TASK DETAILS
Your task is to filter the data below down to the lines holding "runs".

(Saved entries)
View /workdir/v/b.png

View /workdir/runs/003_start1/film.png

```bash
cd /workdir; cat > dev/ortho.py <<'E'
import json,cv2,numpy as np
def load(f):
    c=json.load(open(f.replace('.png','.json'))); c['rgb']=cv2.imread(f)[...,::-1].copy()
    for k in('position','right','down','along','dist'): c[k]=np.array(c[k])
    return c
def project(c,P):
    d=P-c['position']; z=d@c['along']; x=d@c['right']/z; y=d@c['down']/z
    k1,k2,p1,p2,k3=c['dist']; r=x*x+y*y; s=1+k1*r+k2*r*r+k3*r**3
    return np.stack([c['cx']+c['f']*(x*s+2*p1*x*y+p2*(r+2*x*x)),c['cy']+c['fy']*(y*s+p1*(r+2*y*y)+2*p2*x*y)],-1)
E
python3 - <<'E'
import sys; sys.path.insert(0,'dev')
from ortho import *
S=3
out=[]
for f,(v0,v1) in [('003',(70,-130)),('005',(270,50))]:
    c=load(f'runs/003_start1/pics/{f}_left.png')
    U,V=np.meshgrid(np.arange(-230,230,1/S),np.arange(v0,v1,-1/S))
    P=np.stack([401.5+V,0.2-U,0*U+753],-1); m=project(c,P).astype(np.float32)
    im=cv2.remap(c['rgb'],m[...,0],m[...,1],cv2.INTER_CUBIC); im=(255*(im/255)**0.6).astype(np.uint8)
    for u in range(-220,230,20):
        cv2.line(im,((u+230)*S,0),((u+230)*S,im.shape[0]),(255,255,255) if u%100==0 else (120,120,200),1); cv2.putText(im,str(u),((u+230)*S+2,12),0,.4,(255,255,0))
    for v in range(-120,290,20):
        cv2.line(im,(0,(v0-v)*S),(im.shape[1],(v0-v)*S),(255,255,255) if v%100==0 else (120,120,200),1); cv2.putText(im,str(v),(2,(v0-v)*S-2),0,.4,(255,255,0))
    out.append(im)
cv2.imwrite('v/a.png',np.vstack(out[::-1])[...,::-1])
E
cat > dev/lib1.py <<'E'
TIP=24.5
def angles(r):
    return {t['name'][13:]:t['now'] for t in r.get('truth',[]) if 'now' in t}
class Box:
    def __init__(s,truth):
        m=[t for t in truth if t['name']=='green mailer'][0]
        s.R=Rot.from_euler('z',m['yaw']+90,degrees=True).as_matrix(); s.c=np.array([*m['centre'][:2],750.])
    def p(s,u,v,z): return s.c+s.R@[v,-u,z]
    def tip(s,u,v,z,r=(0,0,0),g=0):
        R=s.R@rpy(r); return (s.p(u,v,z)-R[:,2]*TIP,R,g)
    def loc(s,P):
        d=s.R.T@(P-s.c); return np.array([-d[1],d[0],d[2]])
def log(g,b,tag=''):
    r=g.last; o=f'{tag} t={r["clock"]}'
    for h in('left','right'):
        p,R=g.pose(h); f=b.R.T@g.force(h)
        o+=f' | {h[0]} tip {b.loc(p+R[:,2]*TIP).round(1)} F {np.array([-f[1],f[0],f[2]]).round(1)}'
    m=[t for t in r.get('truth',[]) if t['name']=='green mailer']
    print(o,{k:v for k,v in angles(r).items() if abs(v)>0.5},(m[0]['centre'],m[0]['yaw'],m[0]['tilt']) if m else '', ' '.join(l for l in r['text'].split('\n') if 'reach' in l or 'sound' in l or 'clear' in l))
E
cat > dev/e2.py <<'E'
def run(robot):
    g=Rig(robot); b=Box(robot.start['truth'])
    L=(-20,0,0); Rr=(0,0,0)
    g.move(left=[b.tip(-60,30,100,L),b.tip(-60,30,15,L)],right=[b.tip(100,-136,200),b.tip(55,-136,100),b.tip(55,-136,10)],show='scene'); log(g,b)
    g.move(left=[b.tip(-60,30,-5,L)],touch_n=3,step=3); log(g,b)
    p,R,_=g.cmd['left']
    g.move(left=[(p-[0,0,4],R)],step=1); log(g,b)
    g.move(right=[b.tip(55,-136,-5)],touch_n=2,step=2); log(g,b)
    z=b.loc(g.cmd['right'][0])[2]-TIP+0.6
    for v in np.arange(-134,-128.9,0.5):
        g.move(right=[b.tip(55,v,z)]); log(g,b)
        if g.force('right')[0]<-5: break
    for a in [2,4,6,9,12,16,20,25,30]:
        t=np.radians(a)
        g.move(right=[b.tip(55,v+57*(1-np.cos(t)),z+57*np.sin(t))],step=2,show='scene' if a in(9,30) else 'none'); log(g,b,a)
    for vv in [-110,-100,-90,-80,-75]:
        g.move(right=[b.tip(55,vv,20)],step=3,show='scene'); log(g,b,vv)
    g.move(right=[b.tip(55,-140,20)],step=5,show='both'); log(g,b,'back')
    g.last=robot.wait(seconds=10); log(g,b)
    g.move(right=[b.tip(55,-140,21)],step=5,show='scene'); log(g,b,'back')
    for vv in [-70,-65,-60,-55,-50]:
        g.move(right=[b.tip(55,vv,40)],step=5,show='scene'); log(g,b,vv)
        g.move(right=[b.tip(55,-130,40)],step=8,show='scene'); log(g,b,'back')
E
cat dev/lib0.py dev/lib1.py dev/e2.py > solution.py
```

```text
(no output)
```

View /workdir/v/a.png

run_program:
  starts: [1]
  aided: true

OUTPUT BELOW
View /workdir/runs/003_start1/film.png
    c=load(f'runs/003_start1/pics/{f}_left.png')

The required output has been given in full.